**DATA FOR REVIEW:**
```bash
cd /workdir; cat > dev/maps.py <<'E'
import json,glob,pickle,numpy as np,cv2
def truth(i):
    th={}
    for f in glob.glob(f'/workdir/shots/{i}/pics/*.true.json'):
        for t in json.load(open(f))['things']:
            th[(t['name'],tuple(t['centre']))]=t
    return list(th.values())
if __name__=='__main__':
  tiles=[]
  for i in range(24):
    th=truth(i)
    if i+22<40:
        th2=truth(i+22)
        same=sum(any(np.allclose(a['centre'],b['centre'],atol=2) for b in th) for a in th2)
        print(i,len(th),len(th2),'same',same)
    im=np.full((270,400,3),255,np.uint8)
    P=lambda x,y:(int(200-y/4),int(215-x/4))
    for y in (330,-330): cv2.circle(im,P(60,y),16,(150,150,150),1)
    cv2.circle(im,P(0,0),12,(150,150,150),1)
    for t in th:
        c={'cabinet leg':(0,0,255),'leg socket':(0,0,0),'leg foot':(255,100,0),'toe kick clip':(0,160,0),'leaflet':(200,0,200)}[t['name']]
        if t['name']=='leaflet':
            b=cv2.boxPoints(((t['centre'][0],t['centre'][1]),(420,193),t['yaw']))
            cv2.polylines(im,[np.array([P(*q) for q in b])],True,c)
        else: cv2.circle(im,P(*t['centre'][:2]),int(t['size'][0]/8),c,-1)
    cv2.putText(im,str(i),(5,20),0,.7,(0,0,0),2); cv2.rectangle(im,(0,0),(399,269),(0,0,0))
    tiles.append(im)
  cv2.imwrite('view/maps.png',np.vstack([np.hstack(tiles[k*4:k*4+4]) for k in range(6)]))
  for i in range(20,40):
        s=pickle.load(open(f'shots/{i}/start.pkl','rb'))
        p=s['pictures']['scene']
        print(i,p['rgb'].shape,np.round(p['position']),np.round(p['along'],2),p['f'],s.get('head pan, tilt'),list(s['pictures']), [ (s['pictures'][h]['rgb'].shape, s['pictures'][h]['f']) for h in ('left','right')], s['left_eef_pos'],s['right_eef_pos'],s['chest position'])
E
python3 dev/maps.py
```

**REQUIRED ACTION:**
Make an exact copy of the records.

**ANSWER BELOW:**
```bash
cd /workdir; cat > dev/maps.py <<'E'
import json,glob,pickle,numpy as np,cv2
def truth(i):
    th={}
    for f in glob.glob(f'/workdir/shots/{i}/pics/*.true.json'):
        for t in json.load(open(f))['things']:
            th[(t['name'],tuple(t['centre']))]=t
    return list(th.values())
if __name__=='__main__':
  tiles=[]
  for i in range(24):
    th=truth(i)
    if i+22<40:
        th2=truth(i+22)
        same=sum(any(np.allclose(a['centre'],b['centre'],atol=2) for b in th) for a in th2)
        print(i,len(th),len(th2),'same',same)
    im=np.full((270,400,3),255,np.uint8)
    P=lambda x,y:(int(200-y/4),int(215-x/4))
    for y in (330,-330): cv2.circle(im,P(60,y),16,(150,150,150),1)
    cv2.circle(im,P(0,0),12,(150,150,150),1)
    for t in th:
        c={'cabinet leg':(0,0,255),'leg socket':(0,0,0),'leg foot':(255,100,0),'toe kick clip':(0,160,0),'leaflet':(200,0,200)}[t['name']]
        if t['name']=='leaflet':
            b=cv2.boxPoints(((t['centre'][0],t['centre'][1]),(420,193),t['yaw']))
            cv2.polylines(im,[np.array([P(*q) for q in b])],True,c)
        else: cv2.circle(im,P(*t['centre'][:2]),int(t['size'][0]/8),c,-1)
    cv2.putText(im,str(i),(5,20),0,.7,(0,0,0),2); cv2.rectangle(im,(0,0),(399,269),(0,0,0))
    tiles.append(im)
  cv2.imwrite('view/maps.png',np.vstack([np.hstack(tiles[k*4:k*4+4]) for k in range(6)]))
  for i in range(20,40):
        s=pickle.load(open(f'shots/{i}/start.pkl','rb'))
        p=s['pictures']['scene']
        print(i,p['rgb'].shape,np.round(p['position']),np.round(p['along'],2),p['f'],s.get('head pan, tilt'),list(s['pictures']), [ (s['pictures'][h]['rgb'].shape, s['pictures'][h]['f']) for h in ('left','right')], s['left_eef_pos'],s['right_eef_pos'],s['chest position'])
E
python3 dev/maps.py
```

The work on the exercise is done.